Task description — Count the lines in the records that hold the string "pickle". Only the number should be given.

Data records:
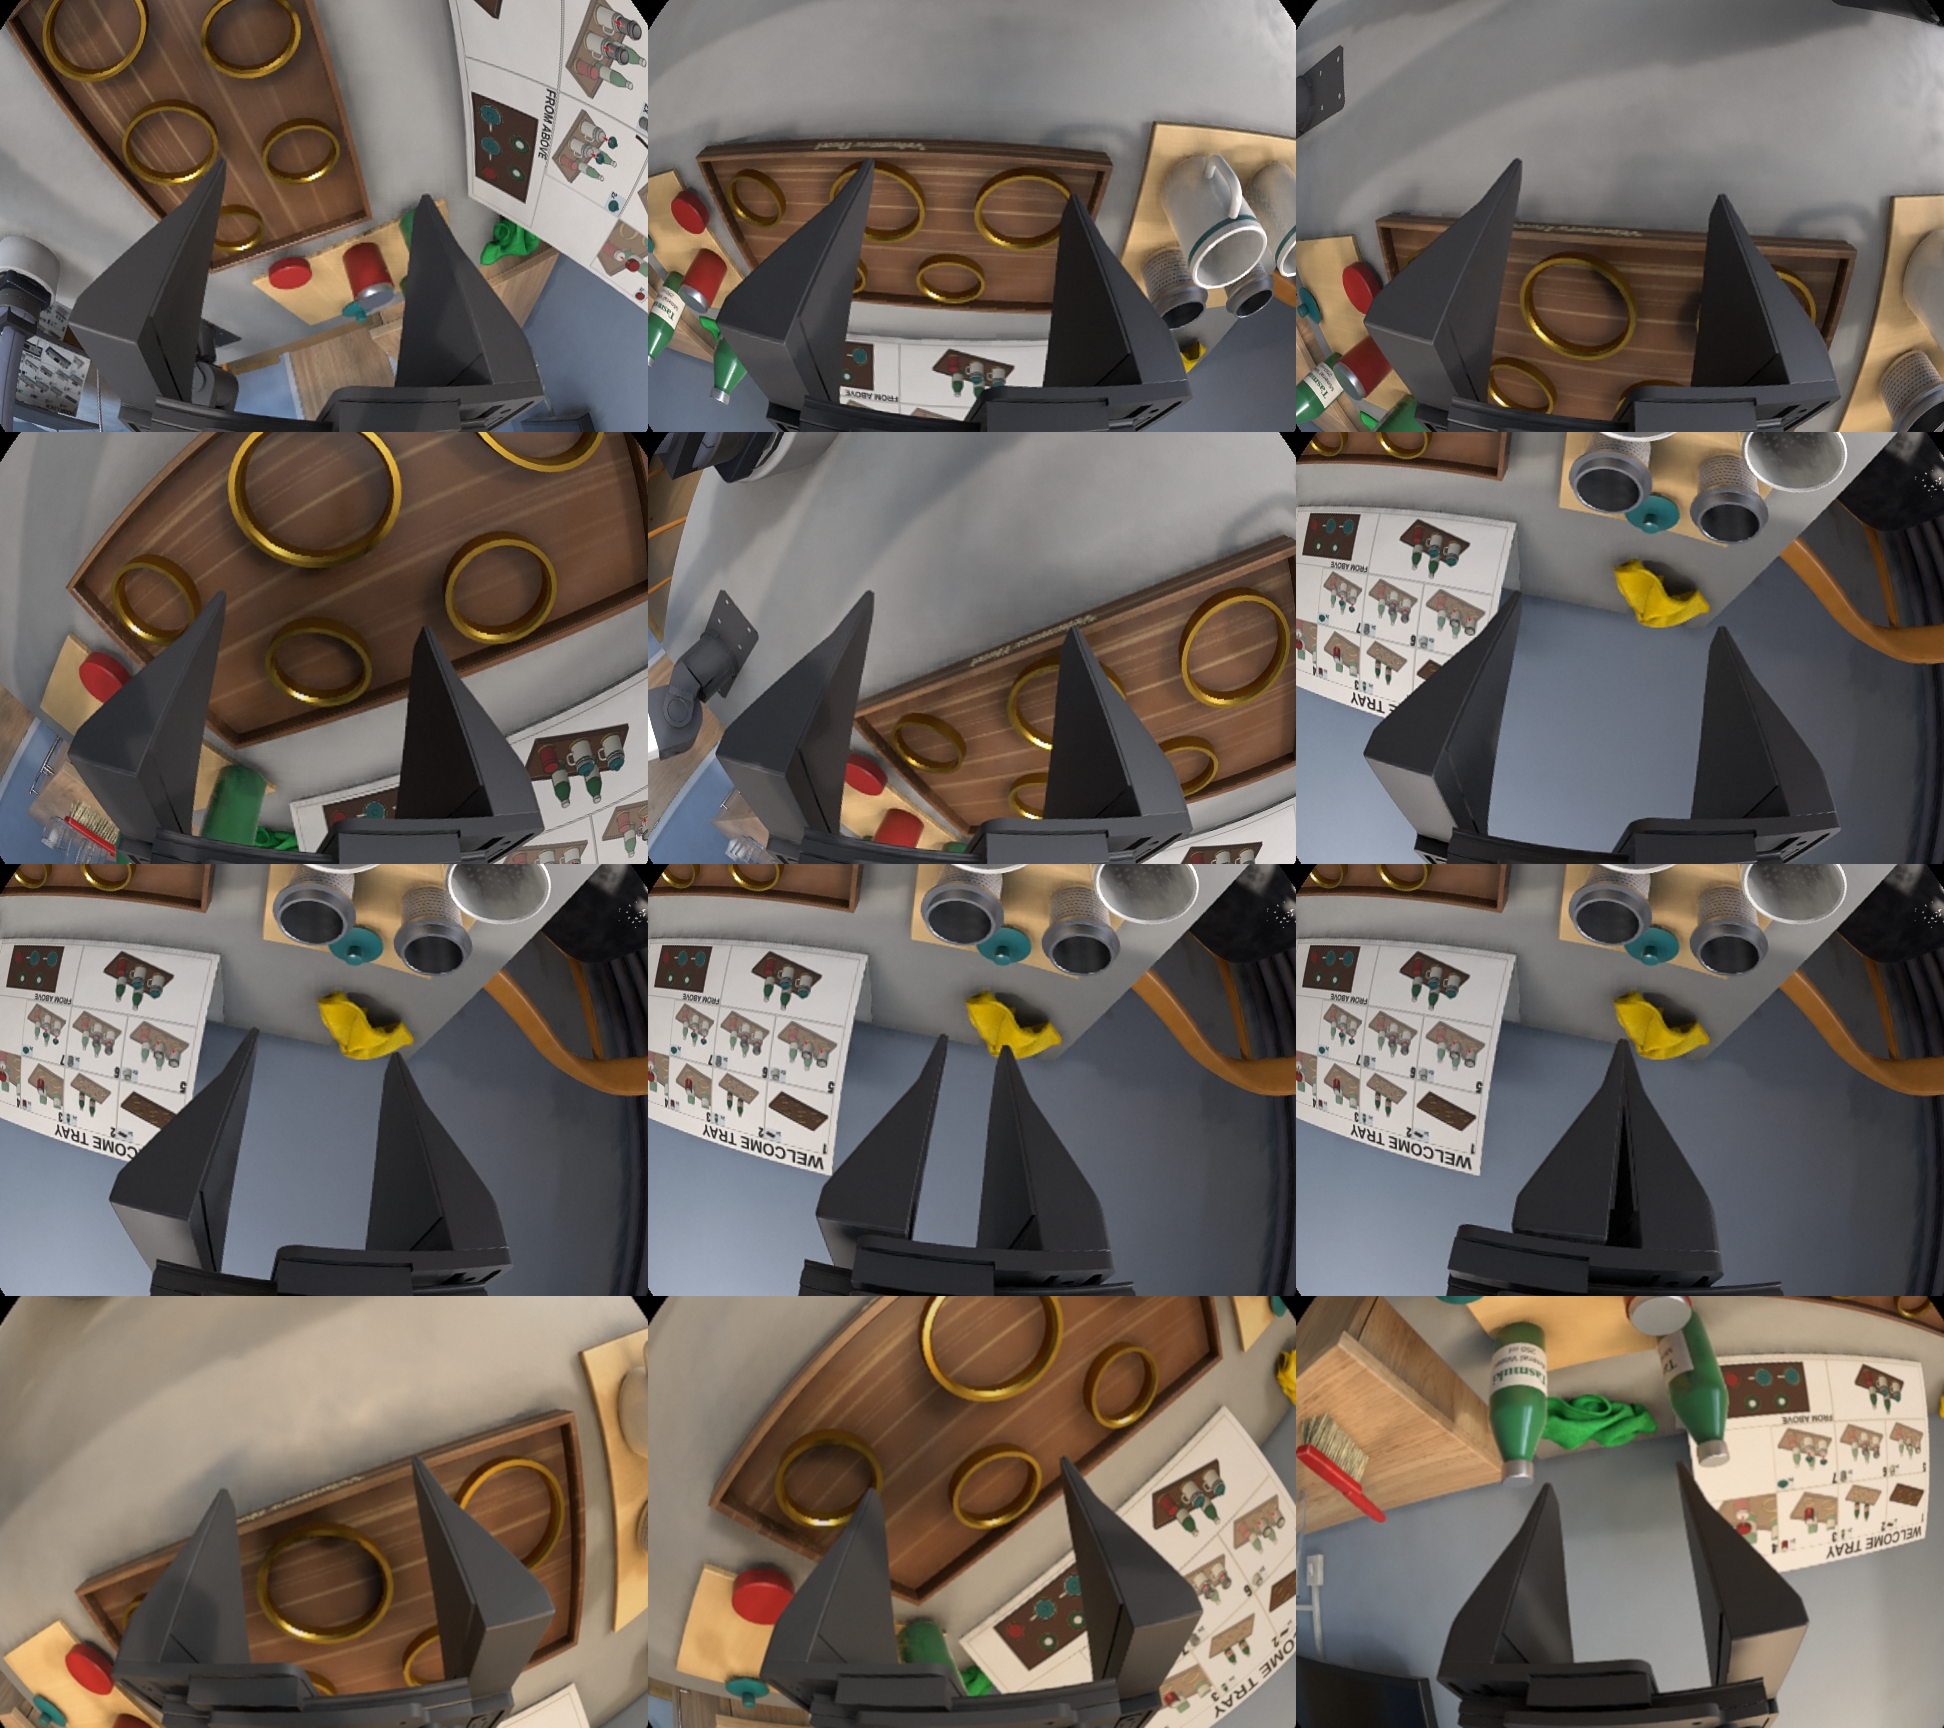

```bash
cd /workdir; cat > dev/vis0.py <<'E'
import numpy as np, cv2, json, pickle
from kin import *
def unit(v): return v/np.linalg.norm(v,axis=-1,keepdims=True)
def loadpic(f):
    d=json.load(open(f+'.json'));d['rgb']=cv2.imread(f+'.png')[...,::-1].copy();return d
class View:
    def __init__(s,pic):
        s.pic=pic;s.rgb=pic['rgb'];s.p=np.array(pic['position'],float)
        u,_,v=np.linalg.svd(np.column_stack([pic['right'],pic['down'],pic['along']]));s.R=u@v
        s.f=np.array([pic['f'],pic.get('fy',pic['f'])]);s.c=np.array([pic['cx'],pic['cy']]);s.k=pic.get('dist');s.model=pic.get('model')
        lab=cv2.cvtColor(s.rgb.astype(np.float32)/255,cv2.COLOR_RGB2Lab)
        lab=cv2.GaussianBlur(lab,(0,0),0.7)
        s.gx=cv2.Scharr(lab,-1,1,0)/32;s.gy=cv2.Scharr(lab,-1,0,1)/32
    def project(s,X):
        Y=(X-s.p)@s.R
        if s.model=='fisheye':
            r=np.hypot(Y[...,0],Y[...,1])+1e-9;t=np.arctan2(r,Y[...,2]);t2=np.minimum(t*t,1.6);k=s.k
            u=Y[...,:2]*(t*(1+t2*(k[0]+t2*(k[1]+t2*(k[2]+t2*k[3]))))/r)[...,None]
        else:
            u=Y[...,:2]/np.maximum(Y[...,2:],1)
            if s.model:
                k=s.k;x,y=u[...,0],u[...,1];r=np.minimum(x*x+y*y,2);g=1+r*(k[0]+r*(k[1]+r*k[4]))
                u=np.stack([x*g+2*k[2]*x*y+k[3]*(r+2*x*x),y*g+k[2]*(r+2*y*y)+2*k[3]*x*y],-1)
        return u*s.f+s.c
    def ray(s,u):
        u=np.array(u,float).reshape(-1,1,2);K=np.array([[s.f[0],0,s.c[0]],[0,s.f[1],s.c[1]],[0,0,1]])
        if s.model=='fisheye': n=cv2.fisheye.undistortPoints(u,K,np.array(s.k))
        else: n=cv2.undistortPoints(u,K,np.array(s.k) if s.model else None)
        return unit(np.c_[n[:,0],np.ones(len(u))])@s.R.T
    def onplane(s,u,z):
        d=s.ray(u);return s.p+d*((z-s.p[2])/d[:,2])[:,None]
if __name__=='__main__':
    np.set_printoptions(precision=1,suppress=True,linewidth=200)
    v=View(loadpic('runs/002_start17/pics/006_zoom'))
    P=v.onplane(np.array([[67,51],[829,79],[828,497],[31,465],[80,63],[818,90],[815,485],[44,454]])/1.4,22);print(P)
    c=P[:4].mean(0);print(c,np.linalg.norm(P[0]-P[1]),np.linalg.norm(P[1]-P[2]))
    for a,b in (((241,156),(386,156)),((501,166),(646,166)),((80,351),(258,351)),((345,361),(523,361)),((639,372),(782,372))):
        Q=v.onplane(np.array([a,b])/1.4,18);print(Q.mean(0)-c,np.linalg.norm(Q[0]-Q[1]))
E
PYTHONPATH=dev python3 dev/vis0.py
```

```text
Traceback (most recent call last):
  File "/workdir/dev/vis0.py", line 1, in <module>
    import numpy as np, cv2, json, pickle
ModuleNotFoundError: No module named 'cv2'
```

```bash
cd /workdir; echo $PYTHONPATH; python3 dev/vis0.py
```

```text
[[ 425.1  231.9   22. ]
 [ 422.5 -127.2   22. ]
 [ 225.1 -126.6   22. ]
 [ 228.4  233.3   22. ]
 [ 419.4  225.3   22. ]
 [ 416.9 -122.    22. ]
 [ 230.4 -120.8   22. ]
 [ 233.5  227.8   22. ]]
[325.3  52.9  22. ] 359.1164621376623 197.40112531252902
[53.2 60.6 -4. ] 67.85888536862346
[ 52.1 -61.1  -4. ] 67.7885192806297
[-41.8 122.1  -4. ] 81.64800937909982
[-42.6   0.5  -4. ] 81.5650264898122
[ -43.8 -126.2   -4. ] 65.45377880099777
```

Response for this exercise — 2